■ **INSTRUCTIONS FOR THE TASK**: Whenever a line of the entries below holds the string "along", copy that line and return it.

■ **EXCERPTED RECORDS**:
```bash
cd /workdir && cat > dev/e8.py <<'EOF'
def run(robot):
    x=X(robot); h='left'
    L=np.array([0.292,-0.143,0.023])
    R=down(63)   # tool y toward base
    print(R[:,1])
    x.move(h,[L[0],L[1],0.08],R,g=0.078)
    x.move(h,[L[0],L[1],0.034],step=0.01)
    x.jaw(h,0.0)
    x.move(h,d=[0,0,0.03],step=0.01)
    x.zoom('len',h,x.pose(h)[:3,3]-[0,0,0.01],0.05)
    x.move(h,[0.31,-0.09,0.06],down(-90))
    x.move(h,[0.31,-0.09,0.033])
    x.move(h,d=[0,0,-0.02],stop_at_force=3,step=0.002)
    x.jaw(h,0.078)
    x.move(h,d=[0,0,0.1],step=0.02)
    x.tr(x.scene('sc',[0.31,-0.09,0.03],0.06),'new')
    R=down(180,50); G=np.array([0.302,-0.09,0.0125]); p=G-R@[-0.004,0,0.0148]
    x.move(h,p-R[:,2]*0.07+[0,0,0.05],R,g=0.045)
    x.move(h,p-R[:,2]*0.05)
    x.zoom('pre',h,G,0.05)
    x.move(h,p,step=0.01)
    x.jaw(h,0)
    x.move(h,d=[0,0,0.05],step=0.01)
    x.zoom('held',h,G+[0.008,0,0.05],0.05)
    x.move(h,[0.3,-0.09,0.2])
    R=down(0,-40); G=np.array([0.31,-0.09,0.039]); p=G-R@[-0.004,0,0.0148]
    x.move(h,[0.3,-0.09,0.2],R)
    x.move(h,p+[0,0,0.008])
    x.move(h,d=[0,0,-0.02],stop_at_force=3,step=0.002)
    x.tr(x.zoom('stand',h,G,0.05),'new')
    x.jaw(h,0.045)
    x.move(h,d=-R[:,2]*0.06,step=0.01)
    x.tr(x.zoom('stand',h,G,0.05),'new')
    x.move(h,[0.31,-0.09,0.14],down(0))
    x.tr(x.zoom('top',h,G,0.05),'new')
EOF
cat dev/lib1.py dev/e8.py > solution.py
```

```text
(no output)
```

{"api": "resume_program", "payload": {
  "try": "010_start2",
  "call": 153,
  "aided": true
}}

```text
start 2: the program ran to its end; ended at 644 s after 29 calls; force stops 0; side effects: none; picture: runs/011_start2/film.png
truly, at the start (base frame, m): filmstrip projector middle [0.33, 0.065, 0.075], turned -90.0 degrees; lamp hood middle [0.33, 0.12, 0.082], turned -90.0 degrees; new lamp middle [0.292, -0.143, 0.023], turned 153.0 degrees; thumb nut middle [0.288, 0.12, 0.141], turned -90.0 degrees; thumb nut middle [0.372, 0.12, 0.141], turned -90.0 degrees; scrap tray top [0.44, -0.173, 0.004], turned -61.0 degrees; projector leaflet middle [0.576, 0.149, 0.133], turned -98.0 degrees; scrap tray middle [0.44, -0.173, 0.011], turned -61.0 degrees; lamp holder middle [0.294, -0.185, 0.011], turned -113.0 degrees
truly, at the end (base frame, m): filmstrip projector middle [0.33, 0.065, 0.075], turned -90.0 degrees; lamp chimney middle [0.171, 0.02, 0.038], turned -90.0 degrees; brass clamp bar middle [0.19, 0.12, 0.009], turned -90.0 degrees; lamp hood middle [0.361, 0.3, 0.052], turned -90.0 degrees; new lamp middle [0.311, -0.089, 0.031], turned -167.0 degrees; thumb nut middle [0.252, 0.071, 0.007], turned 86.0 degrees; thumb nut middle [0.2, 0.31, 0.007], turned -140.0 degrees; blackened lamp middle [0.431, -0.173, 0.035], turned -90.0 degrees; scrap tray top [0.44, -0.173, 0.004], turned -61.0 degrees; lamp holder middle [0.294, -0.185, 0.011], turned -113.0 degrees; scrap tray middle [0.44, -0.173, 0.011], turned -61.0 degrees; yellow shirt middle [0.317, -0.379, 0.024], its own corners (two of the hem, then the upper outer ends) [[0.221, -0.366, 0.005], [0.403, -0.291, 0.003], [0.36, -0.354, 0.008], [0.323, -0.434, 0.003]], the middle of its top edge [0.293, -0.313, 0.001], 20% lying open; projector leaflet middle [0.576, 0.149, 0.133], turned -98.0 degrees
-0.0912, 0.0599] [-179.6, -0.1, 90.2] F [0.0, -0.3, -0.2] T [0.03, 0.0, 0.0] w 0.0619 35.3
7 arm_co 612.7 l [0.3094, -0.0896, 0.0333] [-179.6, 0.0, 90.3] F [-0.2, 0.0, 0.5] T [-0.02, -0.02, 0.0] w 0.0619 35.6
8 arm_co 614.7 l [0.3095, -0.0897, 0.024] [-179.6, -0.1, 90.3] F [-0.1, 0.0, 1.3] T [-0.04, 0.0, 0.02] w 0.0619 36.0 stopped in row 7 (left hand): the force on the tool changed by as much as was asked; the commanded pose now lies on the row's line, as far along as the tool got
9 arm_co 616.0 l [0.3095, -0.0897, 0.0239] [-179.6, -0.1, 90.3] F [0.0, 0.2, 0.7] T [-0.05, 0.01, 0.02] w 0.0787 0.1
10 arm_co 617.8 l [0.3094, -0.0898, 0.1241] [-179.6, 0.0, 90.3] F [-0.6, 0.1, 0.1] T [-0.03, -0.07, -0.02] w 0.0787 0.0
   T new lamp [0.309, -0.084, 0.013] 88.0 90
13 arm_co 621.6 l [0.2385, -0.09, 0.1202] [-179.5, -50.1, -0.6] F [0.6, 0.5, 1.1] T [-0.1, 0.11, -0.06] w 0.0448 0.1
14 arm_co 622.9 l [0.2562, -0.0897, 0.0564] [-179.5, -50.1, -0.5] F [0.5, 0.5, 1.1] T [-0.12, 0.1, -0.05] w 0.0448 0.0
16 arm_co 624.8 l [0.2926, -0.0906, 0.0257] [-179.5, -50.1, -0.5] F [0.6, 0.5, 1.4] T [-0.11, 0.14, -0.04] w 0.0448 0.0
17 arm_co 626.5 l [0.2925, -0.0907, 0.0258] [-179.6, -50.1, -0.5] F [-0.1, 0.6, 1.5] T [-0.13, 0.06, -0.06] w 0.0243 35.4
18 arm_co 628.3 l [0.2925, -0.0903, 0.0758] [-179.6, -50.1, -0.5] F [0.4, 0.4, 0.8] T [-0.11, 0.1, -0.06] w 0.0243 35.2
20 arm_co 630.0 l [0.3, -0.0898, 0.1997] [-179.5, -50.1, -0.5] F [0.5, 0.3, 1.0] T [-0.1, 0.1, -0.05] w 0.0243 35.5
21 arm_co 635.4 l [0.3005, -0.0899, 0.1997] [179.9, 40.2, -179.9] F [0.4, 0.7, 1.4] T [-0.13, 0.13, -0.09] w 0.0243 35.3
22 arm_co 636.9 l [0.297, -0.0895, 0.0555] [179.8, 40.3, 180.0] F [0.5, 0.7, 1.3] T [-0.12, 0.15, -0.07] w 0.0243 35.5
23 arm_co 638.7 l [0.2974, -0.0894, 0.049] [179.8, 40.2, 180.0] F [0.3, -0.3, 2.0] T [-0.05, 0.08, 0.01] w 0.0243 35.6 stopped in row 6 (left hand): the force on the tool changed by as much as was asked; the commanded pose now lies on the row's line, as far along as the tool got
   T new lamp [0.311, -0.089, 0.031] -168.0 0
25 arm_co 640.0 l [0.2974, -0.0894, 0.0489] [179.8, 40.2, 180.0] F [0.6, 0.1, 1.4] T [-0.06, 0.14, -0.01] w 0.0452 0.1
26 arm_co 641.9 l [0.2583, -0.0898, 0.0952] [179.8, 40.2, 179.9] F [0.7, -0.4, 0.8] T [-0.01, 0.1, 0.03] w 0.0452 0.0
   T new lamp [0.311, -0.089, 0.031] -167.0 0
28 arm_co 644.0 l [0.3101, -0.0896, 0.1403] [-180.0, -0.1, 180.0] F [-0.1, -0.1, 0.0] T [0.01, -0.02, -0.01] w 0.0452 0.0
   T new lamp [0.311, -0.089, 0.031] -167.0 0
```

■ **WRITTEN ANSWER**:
8 arm_co 614.7 l [0.3095, -0.0897, 0.024] [-179.6, -0.1, 90.3] F [-0.1, 0.0, 1.3] T [-0.04, 0.0, 0.02] w 0.0619 36.0 stopped in row 7 (left hand): the force on the tool changed by as much as was asked; the commanded pose now lies on the row's line, as far along as the tool got
23 arm_co 638.7 l [0.2974, -0.0894, 0.049] [179.8, 40.2, 180.0] F [0.3, -0.3, 2.0] T [-0.05, 0.08, 0.01] w 0.0243 35.6 stopped in row 6 (left hand): the force on the tool changed by as much as was asked; the commanded pose now lies on the row's line, as far along as the tool got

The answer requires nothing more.